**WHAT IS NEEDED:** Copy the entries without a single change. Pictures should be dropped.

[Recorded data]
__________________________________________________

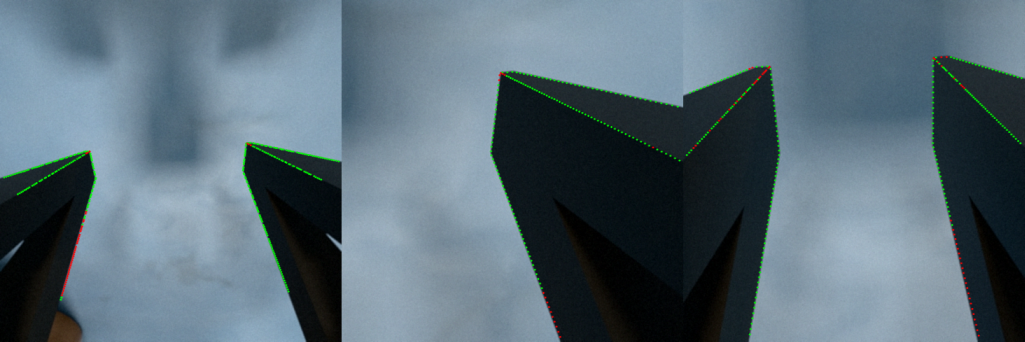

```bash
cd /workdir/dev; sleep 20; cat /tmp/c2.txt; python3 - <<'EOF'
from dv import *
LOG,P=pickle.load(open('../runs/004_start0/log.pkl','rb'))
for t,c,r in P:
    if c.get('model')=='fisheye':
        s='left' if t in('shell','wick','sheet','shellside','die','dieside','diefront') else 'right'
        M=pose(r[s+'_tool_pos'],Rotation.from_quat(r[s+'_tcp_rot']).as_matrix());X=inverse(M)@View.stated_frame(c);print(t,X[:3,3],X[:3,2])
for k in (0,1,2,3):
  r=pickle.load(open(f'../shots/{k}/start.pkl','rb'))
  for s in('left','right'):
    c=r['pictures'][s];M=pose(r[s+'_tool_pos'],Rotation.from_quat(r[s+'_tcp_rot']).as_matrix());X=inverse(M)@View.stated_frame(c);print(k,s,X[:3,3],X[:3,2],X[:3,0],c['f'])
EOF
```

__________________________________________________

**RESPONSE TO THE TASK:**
```bash
cd /workdir/dev; sleep 20; cat /tmp/c2.txt; python3 - <<'EOF'
from dv import *
LOG,P=pickle.load(open('../runs/004_start0/log.pkl','rb'))
for t,c,r in P:
    if c.get('model')=='fisheye':
        s='left' if t in('shell','wick','sheet','shellside','die','dieside','diefront') else 'right'
        M=pose(r[s+'_tool_pos'],Rotation.from_quat(r[s+'_tcp_rot']).as_matrix());X=inverse(M)@View.stated_frame(c);print(t,X[:3,3],X[:3,2])
for k in (0,1,2,3):
  r=pickle.load(open(f'../shots/{k}/start.pkl','rb'))
  for s in('left','right'):
    c=r['pictures'][s];M=pose(r[s+'_tool_pos'],Rotation.from_quat(r[s+'_tcp_rot']).as_matrix());X=inverse(M)@View.stated_frame(c);print(k,s,X[:3,3],X[:3,2],X[:3,0],c['f'])
EOF
```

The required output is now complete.